I'm a horrible friend. I'm a terrible friend. Suddenly I couldn't take it anymore when she cried. Sobbed, more like it. I helped her up, and gave her a tissue. I saw her tears puddled up n the ground. And then Emma started to talk about her.
"She betrayed us. Books? Books are so stupid. I mean, why doesn't she know that? She must be stupid too. Like, everyone knows that! She is such a nobody." I hoped that she was talking about someone else, but then she said: "Ivy Alonget is a very stupid nobody traiter and she loves books so much she could marry them. I swear it on my life, she loves books more then she loves herself."
    She does. She never loved herself. And now Emma is calling her selfish, a traiter, stupid, a nobody, and a brat.

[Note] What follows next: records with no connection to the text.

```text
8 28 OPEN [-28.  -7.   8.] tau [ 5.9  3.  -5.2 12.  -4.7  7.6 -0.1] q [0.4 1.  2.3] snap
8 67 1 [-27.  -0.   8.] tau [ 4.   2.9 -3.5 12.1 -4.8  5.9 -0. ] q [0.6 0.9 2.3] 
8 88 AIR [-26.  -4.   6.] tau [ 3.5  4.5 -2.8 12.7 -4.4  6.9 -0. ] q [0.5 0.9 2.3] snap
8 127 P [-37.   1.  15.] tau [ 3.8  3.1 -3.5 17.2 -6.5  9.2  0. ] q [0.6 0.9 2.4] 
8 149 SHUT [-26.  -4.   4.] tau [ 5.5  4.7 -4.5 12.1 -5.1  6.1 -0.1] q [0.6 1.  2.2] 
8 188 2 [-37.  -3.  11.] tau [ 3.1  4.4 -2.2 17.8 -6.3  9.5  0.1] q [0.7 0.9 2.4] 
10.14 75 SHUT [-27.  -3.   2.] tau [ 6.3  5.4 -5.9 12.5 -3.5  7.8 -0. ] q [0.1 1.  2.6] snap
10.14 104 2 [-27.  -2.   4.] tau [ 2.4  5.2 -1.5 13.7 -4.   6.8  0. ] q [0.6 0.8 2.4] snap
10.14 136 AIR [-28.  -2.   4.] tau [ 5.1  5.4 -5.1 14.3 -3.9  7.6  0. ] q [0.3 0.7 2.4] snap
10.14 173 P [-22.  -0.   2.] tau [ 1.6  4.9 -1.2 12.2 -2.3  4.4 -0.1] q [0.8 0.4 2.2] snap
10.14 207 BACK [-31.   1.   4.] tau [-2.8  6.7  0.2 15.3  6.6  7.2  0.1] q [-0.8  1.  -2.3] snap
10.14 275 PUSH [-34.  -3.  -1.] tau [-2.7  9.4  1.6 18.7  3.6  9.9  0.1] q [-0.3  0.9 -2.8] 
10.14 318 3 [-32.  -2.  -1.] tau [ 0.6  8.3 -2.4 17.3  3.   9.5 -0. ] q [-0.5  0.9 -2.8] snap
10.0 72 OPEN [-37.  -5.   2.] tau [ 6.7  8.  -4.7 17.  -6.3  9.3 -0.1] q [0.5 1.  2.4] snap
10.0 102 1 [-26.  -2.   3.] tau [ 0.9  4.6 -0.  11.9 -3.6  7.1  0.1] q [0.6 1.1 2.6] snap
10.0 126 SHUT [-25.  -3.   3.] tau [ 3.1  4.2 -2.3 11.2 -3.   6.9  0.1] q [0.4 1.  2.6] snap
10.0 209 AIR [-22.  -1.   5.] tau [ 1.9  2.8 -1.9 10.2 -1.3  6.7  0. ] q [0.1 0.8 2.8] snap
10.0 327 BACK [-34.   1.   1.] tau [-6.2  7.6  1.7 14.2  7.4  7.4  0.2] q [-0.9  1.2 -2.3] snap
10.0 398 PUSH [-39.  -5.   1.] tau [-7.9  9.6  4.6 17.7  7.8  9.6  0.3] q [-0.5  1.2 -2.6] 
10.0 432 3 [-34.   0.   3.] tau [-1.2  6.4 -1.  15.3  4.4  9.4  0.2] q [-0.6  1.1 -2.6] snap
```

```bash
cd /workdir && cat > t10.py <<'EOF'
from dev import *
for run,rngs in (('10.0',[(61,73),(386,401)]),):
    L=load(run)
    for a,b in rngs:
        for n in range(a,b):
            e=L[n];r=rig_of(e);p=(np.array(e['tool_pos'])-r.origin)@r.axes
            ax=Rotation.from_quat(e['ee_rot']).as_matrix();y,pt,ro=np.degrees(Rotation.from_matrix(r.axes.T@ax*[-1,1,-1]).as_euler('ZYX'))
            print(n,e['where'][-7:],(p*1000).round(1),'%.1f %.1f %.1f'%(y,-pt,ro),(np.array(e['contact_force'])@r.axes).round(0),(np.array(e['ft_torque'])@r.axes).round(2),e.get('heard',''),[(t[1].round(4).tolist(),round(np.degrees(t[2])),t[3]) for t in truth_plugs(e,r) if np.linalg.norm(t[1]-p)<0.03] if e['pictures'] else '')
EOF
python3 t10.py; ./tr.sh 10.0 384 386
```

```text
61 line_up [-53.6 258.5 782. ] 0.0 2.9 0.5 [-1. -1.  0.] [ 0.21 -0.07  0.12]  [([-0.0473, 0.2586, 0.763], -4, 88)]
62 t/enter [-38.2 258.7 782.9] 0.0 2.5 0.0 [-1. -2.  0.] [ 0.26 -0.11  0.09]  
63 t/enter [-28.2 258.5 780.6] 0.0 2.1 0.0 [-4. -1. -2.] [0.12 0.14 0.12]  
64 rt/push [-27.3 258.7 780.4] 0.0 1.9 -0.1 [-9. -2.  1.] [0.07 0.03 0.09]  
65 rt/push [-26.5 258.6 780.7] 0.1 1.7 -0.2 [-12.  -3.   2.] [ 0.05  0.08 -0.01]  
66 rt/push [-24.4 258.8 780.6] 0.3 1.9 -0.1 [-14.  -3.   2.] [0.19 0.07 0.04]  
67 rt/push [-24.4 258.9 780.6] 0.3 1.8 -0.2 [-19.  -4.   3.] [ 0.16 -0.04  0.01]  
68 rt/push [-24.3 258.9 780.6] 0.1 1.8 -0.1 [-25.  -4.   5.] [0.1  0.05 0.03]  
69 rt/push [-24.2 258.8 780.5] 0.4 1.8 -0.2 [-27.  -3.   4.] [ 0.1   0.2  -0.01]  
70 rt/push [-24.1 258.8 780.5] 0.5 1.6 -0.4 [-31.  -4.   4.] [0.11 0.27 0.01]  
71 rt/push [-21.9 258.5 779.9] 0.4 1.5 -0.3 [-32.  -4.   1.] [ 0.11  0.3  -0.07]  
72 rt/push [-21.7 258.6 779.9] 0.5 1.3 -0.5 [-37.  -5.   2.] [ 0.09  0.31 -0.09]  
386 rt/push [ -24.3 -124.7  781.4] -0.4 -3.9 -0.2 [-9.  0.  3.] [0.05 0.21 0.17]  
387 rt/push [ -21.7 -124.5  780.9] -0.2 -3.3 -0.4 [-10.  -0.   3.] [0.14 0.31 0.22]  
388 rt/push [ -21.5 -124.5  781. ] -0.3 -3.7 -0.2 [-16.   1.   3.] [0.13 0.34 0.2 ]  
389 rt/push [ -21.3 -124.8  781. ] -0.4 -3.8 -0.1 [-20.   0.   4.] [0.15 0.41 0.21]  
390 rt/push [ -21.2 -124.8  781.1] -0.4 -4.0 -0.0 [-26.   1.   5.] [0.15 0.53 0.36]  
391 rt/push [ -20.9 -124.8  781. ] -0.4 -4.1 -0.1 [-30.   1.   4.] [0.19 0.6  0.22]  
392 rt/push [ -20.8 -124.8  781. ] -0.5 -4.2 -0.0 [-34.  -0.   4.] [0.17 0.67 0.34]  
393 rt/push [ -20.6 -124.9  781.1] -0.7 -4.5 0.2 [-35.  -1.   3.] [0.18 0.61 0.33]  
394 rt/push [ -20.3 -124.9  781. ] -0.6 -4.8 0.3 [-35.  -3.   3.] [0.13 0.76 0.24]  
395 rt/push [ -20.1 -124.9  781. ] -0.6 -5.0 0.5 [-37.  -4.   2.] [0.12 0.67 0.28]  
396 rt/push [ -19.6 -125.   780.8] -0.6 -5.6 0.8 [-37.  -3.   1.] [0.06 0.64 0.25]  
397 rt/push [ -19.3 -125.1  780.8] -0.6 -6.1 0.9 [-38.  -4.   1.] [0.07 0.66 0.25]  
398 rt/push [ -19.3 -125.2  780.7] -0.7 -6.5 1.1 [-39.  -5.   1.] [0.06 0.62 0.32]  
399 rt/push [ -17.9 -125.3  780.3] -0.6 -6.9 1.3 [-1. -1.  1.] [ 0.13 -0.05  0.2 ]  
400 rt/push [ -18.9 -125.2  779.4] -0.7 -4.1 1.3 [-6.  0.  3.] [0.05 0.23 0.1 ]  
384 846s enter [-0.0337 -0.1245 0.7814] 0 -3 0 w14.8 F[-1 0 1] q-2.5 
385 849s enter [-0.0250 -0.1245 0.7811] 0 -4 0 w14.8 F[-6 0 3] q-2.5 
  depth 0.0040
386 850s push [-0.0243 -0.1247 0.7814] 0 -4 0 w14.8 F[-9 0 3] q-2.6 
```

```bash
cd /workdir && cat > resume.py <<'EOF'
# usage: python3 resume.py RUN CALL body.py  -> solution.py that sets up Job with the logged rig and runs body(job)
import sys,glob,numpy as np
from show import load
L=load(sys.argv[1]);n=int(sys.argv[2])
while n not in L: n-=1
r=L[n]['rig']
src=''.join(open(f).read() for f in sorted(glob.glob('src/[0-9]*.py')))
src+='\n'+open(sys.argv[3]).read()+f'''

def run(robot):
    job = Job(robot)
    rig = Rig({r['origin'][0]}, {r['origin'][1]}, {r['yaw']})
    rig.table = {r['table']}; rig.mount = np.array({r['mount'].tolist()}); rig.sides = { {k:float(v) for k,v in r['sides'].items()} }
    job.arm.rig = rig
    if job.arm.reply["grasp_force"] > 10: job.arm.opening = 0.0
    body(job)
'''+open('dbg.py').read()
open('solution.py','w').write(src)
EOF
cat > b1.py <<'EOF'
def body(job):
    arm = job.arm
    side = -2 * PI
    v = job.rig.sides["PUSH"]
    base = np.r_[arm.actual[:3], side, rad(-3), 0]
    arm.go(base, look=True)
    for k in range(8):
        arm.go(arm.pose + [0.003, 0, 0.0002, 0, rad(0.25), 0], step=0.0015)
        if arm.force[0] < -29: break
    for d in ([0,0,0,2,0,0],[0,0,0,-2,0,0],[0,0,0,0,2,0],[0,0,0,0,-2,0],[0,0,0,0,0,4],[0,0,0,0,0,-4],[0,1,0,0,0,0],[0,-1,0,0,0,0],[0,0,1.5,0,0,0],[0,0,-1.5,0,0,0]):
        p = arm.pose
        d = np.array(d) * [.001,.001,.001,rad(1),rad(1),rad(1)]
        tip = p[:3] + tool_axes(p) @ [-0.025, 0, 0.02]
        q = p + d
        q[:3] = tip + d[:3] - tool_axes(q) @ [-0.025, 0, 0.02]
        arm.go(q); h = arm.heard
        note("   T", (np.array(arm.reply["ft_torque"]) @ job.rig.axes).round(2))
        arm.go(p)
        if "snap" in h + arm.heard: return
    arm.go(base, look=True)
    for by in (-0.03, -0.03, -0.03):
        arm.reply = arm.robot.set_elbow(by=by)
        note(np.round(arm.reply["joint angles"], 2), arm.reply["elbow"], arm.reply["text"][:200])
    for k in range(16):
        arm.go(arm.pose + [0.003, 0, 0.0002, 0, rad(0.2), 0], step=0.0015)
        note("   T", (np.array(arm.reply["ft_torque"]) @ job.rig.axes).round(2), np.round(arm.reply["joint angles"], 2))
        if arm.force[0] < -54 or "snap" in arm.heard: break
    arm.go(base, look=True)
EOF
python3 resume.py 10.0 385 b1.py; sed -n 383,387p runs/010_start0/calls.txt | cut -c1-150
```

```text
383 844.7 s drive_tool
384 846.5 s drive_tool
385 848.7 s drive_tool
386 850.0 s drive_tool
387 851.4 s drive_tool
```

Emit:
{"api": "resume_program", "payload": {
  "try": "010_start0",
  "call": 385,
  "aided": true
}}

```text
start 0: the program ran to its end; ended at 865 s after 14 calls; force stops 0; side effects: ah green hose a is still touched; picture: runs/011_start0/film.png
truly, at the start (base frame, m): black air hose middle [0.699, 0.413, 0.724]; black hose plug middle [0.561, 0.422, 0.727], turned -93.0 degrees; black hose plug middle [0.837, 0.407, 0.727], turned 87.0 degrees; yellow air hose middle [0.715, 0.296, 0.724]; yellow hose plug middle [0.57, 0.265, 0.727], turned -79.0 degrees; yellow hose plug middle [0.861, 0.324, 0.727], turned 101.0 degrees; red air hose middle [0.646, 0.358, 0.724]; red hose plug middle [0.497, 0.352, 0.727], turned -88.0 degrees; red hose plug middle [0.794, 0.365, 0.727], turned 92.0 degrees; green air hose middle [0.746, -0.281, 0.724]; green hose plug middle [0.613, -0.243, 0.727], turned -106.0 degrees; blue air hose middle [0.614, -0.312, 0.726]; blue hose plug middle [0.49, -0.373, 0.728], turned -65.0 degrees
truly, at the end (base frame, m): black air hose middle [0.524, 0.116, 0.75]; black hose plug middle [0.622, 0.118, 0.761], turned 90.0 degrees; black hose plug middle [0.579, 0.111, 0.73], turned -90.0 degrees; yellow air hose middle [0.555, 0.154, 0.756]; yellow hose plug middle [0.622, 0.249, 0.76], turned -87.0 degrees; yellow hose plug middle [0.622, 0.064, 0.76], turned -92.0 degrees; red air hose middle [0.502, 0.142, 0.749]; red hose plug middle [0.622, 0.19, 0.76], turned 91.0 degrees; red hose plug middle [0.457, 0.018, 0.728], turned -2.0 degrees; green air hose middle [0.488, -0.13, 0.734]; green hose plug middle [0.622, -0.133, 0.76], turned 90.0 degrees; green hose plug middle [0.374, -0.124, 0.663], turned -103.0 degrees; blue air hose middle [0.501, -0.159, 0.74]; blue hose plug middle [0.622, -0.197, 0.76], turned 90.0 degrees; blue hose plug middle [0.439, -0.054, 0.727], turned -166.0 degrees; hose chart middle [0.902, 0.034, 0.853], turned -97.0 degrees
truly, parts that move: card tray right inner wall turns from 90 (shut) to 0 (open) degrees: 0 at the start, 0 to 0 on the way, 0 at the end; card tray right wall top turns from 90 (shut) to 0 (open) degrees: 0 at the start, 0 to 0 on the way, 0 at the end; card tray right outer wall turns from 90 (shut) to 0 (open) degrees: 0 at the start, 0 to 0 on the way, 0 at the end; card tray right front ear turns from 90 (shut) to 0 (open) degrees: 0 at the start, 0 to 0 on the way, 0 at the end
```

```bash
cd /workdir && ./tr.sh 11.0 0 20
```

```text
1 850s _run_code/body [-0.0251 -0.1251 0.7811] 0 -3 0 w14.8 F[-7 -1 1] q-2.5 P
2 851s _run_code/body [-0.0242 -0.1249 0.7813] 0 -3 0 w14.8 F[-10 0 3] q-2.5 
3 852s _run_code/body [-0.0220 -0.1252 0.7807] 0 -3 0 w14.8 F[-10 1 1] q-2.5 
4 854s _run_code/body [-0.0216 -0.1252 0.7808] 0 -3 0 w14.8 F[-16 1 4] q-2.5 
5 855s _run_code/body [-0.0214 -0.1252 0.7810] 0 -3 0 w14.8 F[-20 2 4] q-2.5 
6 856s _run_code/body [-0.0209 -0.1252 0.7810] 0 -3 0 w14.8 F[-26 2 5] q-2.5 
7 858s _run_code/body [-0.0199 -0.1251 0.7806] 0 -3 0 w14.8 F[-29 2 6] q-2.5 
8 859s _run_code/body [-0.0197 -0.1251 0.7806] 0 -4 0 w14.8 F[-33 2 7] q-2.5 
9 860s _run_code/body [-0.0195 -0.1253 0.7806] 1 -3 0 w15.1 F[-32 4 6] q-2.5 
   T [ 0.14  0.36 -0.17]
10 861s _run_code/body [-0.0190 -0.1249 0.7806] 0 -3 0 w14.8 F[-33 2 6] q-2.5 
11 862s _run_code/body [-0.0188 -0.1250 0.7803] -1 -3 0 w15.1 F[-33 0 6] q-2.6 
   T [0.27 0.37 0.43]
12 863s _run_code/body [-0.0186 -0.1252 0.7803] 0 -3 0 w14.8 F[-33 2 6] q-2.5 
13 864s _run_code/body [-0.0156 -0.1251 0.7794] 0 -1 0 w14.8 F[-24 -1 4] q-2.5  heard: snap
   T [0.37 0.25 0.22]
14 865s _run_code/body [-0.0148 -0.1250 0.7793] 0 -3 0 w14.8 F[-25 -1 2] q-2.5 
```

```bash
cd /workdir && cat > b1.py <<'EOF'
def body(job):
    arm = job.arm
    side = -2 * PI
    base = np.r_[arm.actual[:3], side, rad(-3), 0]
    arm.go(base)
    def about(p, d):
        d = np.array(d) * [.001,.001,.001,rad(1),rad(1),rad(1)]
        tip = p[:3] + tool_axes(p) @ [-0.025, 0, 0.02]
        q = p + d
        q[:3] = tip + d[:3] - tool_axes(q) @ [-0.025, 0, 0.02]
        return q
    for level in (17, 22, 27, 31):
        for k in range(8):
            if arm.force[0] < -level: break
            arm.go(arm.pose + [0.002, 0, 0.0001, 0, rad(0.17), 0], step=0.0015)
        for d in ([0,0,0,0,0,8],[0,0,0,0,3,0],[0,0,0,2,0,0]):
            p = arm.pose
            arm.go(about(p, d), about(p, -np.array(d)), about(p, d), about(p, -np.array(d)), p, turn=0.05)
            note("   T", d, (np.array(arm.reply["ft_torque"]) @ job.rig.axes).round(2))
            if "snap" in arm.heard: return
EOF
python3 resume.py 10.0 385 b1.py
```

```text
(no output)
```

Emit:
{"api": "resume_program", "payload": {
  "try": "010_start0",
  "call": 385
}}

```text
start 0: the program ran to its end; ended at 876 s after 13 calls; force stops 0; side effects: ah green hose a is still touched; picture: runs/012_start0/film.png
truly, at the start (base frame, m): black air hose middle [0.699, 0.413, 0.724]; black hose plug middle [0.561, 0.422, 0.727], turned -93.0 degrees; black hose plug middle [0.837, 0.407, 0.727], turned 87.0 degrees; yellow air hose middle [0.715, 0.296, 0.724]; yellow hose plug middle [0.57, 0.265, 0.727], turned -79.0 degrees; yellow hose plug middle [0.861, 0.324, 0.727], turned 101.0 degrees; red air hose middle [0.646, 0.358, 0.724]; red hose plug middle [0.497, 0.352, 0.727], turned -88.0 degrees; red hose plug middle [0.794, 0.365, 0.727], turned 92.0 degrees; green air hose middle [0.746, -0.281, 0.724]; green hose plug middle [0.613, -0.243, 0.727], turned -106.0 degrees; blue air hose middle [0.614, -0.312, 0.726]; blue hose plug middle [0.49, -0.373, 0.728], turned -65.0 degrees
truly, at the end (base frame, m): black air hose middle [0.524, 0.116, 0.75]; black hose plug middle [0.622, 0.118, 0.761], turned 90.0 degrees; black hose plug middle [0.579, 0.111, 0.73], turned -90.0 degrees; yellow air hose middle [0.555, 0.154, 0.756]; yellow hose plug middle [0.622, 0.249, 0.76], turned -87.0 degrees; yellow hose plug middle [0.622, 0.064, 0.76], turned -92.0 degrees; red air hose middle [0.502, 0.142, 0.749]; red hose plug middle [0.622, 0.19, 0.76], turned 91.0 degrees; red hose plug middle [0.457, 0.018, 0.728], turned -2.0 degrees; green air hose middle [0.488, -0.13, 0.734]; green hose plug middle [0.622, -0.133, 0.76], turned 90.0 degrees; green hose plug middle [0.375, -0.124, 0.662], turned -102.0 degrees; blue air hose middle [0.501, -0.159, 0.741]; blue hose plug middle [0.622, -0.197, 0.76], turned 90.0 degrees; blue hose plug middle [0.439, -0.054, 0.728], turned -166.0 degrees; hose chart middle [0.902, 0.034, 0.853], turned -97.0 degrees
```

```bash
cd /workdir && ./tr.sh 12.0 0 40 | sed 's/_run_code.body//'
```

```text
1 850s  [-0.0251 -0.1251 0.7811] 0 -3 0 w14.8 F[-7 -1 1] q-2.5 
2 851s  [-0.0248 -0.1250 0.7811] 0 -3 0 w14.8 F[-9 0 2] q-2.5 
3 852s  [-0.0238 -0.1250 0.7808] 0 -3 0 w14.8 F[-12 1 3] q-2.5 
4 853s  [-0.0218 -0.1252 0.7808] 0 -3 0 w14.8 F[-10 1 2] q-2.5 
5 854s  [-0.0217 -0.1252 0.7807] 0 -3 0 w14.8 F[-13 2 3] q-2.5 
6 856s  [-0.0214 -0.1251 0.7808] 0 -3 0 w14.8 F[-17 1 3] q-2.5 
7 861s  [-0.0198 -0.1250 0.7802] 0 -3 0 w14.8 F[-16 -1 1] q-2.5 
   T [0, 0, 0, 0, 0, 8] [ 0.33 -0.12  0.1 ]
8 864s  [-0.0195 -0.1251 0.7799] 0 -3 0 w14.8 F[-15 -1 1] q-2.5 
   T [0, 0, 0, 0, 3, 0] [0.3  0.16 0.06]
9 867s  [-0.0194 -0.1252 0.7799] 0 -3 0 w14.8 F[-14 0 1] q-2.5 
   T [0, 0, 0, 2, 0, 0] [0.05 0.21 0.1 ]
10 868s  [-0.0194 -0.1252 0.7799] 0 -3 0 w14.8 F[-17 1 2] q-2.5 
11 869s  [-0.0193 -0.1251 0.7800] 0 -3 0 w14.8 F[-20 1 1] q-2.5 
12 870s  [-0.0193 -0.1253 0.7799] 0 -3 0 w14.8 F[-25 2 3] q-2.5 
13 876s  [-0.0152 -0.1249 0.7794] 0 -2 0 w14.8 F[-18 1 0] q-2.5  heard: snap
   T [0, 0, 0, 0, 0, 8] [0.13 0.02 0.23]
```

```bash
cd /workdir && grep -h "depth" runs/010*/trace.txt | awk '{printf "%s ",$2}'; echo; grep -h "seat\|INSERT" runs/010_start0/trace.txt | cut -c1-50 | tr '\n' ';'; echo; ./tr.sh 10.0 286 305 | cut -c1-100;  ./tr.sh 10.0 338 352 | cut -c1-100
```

    Emma looks in the mirror all the time, fixing her straight hair and staring at her dark brown eyes. She has pale skin, emotionless almost black eyes, and blond hair. She is always going on about how her hair is so perfect and how bright her eyes are. She cares about looks- Ivy cares about people and feelings.
    The reason why I feel so bad for her is that she just lost Emma, me, Lexie, and Ella all on the same day. I feel so bad. And now they all hate her, and I'm the only person who would help her up and give her a tissue- most would walk by, glare, and leave her there.
And then Emma- just ruining her life, my life, and and Ivy's life. It hurts me to think Ivy is sad because a stupid person like me is pretending I don't like her- Stupid, me. I should feel not as bad, but right now my ears hurt and I have a headache from Emma ramping about Ivy and how RUDE she supposedly is to Emma. I can kill Emma right now, but I don't. If I do, Ivy will never like me again. She'll never speak to me again, and I'll never get to tell her that this was all Emma. Not me.
But this is my fault. I told her to go in the direction she wants to go in, and now her friends don't like her. This is all my fault.
But the one thing that burns me is that I went away from her, and she just wanted me.